WellPoint Inc., the second-biggest U.S. insurer, increased its full-year forecast as the company gears up for business from the U.S. health-care law’s new online insurance markets.

Profit is expected to be at least $8.40 a share in 2013, Indianapolis-based WellPoint said in raising its projection for the third time this year. Analysts had estimated $8.27 in profit this year and $8.39 in 2014, according to data compiled by Bloomberg. Third-quarter earnings topped estimates.

WellPoint has made the biggest commitment of any publicly traded insurer to the health exchanges that debuted this month. Medical-plan enrollment jumped 6 percent to 35.5 million in the quarter as WellPoint also benefited from the slowdown in medical claims that has boosted all insurers since the economic recession that ended in 2009.

The raised forecast reflects “our strong performance, our continued preparation and the outlook for coming market changes under the Affordable Care Act,” Chief Executive Officer Joseph Swedish said in a statement today.

Health insurers stand to gain millions of customers in an expansion of private insurance options under the Patient Protection and Affordable Care Act of 2010. With the federal exchanges plagued by technical issues, investors are wondering whether to trim expectations, said Jennifer Lynch, a BMO Capital Markets analyst in New York.

“Everyone is focused on outlook,” she said in a telephone interview before today’s announcement. “Everyone is focused on the moving parts for 2014.”

Earnings Beat

Third-quarter earnings excluding one-time items of $2.10 a share topped the $1.82 average of 17 analyst estimates tracked by Bloomberg. Net income fell 5.1 percent to $656.2 million, or $2.16 a share, from $691.2 million, or $2.15, a year earlier, WellPoint said in a statement today. Revenue rose 17 percent to $17.7 billion.

The insurer, which runs 14 Blue Cross plans, rose 2.3 percent to $90.48 as of 8:09 a.m. New York time. Through yesterday, the shares had gained 45 percent for the year.

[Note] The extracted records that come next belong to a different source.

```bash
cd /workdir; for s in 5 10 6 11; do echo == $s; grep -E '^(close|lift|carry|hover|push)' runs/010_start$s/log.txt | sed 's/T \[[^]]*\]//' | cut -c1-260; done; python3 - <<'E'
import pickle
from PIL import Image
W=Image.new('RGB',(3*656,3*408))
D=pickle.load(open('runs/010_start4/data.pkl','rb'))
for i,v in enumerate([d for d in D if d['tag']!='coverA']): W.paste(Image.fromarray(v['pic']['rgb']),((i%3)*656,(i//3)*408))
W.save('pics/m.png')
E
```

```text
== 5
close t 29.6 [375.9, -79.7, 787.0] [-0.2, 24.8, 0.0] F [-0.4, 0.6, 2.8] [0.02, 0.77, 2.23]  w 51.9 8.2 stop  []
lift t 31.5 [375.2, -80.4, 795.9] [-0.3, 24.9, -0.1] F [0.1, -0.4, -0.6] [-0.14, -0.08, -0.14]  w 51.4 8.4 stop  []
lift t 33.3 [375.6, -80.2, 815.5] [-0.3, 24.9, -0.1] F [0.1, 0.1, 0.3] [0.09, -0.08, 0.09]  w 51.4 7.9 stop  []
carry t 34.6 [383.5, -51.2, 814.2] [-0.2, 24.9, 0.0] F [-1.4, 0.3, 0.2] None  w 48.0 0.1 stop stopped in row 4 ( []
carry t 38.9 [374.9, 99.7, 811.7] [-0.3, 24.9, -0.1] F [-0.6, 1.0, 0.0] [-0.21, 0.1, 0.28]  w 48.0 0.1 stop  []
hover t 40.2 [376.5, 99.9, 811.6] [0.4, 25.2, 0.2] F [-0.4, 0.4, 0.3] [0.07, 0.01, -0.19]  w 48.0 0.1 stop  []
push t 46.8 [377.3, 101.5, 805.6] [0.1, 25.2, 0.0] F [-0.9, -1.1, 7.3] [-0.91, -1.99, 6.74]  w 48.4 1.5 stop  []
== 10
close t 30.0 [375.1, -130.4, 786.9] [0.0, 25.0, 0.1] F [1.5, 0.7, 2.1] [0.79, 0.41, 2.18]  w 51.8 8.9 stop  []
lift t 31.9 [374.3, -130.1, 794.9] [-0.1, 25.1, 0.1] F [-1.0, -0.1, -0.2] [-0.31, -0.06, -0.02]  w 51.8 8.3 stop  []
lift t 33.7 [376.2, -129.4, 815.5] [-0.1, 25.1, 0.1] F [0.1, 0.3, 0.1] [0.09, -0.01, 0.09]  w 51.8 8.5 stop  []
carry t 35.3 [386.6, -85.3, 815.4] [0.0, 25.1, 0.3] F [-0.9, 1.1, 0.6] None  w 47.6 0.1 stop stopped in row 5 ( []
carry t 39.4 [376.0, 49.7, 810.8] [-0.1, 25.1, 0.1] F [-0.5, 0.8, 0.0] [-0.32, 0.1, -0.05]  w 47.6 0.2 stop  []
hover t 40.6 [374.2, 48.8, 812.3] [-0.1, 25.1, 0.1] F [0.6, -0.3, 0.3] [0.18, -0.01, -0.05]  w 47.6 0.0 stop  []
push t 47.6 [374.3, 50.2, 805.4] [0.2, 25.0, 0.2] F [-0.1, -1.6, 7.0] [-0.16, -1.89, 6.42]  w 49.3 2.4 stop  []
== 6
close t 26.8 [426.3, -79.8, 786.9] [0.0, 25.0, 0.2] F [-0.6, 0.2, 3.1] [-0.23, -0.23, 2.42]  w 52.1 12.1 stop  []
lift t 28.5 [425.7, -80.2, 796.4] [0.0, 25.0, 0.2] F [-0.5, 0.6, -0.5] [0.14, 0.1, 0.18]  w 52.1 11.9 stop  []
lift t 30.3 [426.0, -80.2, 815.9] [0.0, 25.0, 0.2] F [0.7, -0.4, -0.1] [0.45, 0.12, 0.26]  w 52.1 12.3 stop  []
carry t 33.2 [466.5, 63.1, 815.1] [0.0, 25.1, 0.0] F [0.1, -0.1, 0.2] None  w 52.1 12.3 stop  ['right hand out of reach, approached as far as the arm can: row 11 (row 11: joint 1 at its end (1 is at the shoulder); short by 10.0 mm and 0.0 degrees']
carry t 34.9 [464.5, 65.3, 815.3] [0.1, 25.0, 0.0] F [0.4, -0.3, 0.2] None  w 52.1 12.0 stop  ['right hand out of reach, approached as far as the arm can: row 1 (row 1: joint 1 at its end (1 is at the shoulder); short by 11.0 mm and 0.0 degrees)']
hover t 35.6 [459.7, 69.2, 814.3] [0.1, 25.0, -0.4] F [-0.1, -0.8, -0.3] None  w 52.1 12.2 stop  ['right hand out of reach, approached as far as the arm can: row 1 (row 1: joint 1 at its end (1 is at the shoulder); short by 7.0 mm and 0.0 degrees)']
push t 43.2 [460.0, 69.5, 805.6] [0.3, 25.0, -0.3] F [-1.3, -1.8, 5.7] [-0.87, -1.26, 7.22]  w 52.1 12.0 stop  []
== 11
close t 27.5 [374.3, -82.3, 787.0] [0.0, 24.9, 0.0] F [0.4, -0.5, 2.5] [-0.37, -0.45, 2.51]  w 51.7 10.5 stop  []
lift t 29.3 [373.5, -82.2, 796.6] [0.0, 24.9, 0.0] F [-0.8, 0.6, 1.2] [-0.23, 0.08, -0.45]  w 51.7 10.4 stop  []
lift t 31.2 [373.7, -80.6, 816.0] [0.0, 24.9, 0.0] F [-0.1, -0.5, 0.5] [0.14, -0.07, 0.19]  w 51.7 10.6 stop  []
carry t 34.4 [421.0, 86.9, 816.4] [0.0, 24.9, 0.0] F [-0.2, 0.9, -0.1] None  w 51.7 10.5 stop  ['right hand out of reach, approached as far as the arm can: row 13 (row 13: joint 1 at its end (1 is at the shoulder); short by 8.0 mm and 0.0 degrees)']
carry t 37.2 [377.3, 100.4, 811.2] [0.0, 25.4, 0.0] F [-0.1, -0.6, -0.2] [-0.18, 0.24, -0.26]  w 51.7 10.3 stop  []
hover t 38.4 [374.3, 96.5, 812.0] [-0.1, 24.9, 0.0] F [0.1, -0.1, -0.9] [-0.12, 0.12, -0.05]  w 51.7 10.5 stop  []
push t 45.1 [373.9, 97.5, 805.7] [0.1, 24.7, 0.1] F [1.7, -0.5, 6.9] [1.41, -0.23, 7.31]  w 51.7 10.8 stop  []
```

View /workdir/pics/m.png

The increase in medical-plan enrollments was fueled by last year’s $4.9 billion acquisition of Amerigroup Corp., which specializes in coverage for low-income Medicaid patients. The program is also set to expand under the health-care overhaul.

The shares of UnitedHealth Group Inc., the biggest insurer, fell the most in two years on Oct. 17, after the Minnetonka, Minnesota-based company declined to raise its profit forecast for 2013. The carrier said cuts in Medicare reimbursements would weigh on results next year as well.